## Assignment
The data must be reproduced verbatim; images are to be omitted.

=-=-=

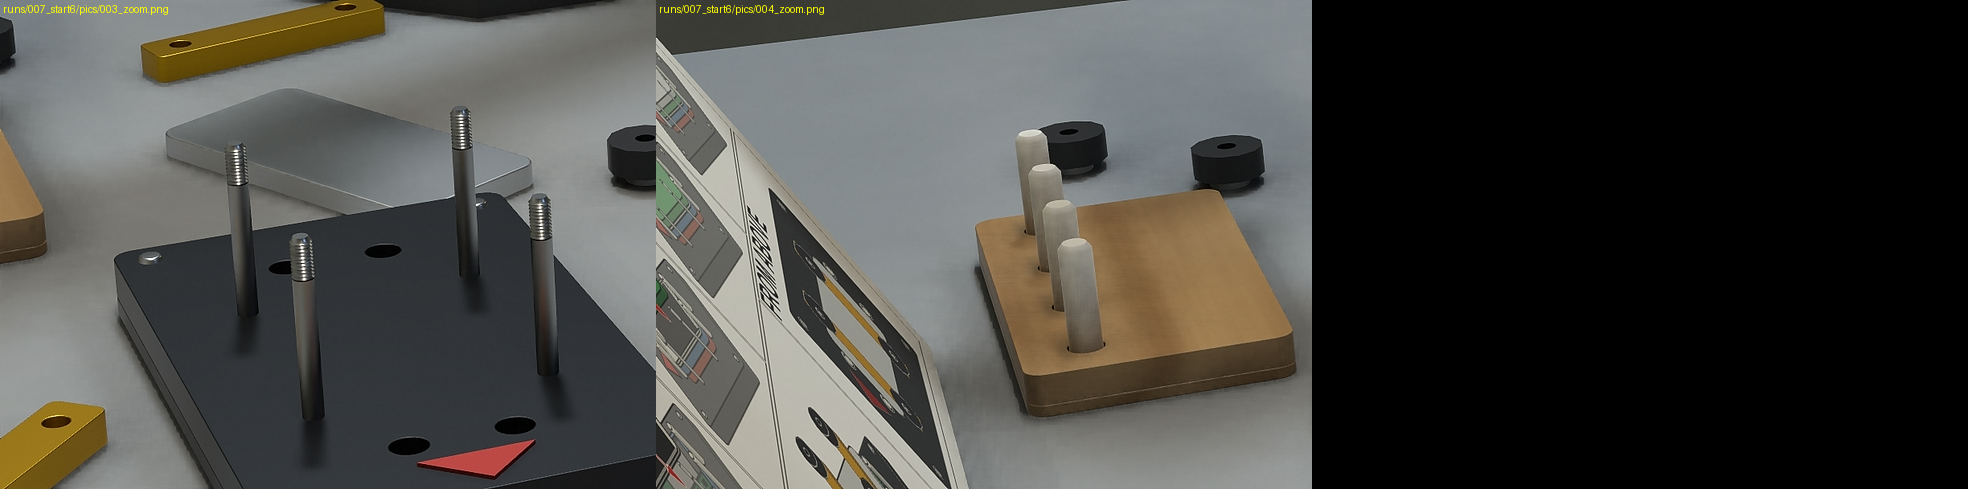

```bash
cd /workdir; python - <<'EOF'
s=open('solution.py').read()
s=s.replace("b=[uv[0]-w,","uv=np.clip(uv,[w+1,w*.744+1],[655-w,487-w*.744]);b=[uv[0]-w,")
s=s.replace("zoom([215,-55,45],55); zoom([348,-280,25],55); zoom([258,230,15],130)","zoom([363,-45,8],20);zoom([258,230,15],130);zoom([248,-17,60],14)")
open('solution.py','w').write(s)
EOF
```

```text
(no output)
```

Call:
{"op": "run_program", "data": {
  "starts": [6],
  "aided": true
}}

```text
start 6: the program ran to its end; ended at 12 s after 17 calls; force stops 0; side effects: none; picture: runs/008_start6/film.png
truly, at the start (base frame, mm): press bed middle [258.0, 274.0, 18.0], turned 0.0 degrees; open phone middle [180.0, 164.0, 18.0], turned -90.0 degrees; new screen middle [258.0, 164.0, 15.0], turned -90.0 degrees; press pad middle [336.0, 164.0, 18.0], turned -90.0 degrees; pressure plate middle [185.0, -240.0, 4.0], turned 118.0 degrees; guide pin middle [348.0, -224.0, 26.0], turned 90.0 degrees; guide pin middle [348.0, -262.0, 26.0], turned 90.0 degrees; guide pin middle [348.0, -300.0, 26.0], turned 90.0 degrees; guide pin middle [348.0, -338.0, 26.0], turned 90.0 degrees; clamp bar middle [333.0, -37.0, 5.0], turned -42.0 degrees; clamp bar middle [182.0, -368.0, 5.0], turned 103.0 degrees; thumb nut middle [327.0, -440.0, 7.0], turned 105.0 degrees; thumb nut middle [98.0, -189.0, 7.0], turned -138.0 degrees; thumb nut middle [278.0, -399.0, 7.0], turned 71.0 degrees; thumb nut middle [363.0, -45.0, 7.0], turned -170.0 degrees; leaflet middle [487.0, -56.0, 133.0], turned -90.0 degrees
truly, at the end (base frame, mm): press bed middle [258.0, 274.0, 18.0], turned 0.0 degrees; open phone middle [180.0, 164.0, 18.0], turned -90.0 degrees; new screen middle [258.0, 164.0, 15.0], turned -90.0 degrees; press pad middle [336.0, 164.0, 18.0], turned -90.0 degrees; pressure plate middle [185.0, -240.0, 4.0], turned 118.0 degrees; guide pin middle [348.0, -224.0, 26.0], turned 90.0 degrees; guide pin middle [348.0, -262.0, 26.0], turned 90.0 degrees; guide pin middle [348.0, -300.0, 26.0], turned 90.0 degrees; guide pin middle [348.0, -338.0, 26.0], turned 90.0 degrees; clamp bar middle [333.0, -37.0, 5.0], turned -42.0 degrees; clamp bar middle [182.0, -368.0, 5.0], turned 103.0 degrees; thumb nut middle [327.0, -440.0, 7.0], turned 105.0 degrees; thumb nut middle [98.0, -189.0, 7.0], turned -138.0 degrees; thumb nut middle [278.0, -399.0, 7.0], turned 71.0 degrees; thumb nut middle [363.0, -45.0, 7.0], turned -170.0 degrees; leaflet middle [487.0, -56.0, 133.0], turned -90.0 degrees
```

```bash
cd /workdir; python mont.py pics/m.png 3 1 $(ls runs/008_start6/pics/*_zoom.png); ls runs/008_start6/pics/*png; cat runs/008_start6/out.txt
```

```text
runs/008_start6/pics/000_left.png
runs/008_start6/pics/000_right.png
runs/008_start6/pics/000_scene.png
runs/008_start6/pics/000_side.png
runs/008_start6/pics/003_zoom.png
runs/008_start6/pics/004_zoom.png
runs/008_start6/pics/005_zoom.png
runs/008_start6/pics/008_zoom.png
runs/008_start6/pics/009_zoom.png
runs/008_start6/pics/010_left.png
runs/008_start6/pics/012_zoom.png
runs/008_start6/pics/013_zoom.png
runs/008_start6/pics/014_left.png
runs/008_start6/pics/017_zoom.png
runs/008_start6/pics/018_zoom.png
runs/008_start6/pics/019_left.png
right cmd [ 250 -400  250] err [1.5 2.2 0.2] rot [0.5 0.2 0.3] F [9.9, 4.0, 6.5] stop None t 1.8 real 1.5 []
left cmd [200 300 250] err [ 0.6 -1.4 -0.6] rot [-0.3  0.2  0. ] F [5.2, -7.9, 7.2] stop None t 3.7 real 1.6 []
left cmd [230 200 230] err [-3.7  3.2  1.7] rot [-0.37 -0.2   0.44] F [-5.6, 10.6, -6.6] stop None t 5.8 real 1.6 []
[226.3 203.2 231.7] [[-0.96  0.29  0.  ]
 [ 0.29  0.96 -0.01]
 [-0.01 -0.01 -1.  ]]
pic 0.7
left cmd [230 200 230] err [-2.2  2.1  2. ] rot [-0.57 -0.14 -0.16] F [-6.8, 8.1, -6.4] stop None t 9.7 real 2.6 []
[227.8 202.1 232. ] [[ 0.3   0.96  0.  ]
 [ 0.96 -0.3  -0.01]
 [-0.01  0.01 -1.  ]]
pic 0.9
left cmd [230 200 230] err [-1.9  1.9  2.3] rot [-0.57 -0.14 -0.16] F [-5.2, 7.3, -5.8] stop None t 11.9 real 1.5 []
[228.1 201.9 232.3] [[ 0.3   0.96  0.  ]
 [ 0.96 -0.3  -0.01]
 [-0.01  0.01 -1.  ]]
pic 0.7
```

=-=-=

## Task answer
```bash
cd /workdir; python - <<'EOF'
s=open('solution.py').read()
s=s.replace("b=[uv[0]-w,","uv=np.clip(uv,[w+1,w*.744+1],[655-w,487-w*.744]);b=[uv[0]-w,")
s=s.replace("zoom([215,-55,45],55); zoom([348,-280,25],55); zoom([258,230,15],130)","zoom([363,-45,8],20);zoom([258,230,15],130);zoom([248,-17,60],14)")
open('solution.py','w').write(s)
EOF
```

```text
(no output)
```

Call:
{"op": "run_program", "data": {
  "starts": [6],
  "aided": true
}}

```text
start 6: the program ran to its end; ended at 12 s after 17 calls; force stops 0; side effects: none; picture: runs/008_start6/film.png
truly, at the start (base frame, mm): press bed middle [258.0, 274.0, 18.0], turned 0.0 degrees; open phone middle [180.0, 164.0, 18.0], turned -90.0 degrees; new screen middle [258.0, 164.0, 15.0], turned -90.0 degrees; press pad middle [336.0, 164.0, 18.0], turned -90.0 degrees; pressure plate middle [185.0, -240.0, 4.0], turned 118.0 degrees; guide pin middle [348.0, -224.0, 26.0], turned 90.0 degrees; guide pin middle [348.0, -262.0, 26.0], turned 90.0 degrees; guide pin middle [348.0, -300.0, 26.0], turned 90.0 degrees; guide pin middle [348.0, -338.0, 26.0], turned 90.0 degrees; clamp bar middle [333.0, -37.0, 5.0], turned -42.0 degrees; clamp bar middle [182.0, -368.0, 5.0], turned 103.0 degrees; thumb nut middle [327.0, -440.0, 7.0], turned 105.0 degrees; thumb nut middle [98.0, -189.0, 7.0], turned -138.0 degrees; thumb nut middle [278.0, -399.0, 7.0], turned 71.0 degrees; thumb nut middle [363.0, -45.0, 7.0], turned -170.0 degrees; leaflet middle [487.0, -56.0, 133.0], turned -90.0 degrees
truly, at the end (base frame, mm): press bed middle [258.0, 274.0, 18.0], turned 0.0 degrees; open phone middle [180.0, 164.0, 18.0], turned -90.0 degrees; new screen middle [258.0, 164.0, 15.0], turned -90.0 degrees; press pad middle [336.0, 164.0, 18.0], turned -90.0 degrees; pressure plate middle [185.0, -240.0, 4.0], turned 118.0 degrees; guide pin middle [348.0, -224.0, 26.0], turned 90.0 degrees; guide pin middle [348.0, -262.0, 26.0], turned 90.0 degrees; guide pin middle [348.0, -300.0, 26.0], turned 90.0 degrees; guide pin middle [348.0, -338.0, 26.0], turned 90.0 degrees; clamp bar middle [333.0, -37.0, 5.0], turned -42.0 degrees; clamp bar middle [182.0, -368.0, 5.0], turned 103.0 degrees; thumb nut middle [327.0, -440.0, 7.0], turned 105.0 degrees; thumb nut middle [98.0, -189.0, 7.0], turned -138.0 degrees; thumb nut middle [278.0, -399.0, 7.0], turned 71.0 degrees; thumb nut middle [363.0, -45.0, 7.0], turned -170.0 degrees; leaflet middle [487.0, -56.0, 133.0], turned -90.0 degrees
```

```bash
cd /workdir; python mont.py pics/m.png 3 1 $(ls runs/008_start6/pics/*_zoom.png); ls runs/008_start6/pics/*png; cat runs/008_start6/out.txt
```

```text
runs/008_start6/pics/000_left.png
runs/008_start6/pics/000_right.png
runs/008_start6/pics/000_scene.png
runs/008_start6/pics/000_side.png
runs/008_start6/pics/003_zoom.png
runs/008_start6/pics/004_zoom.png
runs/008_start6/pics/005_zoom.png
runs/008_start6/pics/008_zoom.png
runs/008_start6/pics/009_zoom.png
runs/008_start6/pics/010_left.png
runs/008_start6/pics/012_zoom.png
runs/008_start6/pics/013_zoom.png
runs/008_start6/pics/014_left.png
runs/008_start6/pics/017_zoom.png
runs/008_start6/pics/018_zoom.png
runs/008_start6/pics/019_left.png
right cmd [ 250 -400  250] err [1.5 2.2 0.2] rot [0.5 0.2 0.3] F [9.9, 4.0, 6.5] stop None t 1.8 real 1.5 []
left cmd [200 300 250] err [ 0.6 -1.4 -0.6] rot [-0.3  0.2  0. ] F [5.2, -7.9, 7.2] stop None t 3.7 real 1.6 []
left cmd [230 200 230] err [-3.7  3.2  1.7] rot [-0.37 -0.2   0.44] F [-5.6, 10.6, -6.6] stop None t 5.8 real 1.6 []
[226.3 203.2 231.7] [[-0.96  0.29  0.  ]
 [ 0.29  0.96 -0.01]
 [-0.01 -0.01 -1.  ]]
pic 0.7
left cmd [230 200 230] err [-2.2  2.1  2. ] rot [-0.57 -0.14 -0.16] F [-6.8, 8.1, -6.4] stop None t 9.7 real 2.6 []
[227.8 202.1 232. ] [[ 0.3   0.96  0.  ]
 [ 0.96 -0.3  -0.01]
 [-0.01  0.01 -1.  ]]
pic 0.9
left cmd [230 200 230] err [-1.9  1.9  2.3] rot [-0.57 -0.14 -0.16] F [-5.2, 7.3, -5.8] stop None t 11.9 real 1.5 []
[228.1 201.9 232.3] [[ 0.3   0.96  0.  ]
 [ 0.96 -0.3  -0.01]
 [-0.01  0.01 -1.  ]]
pic 0.7
```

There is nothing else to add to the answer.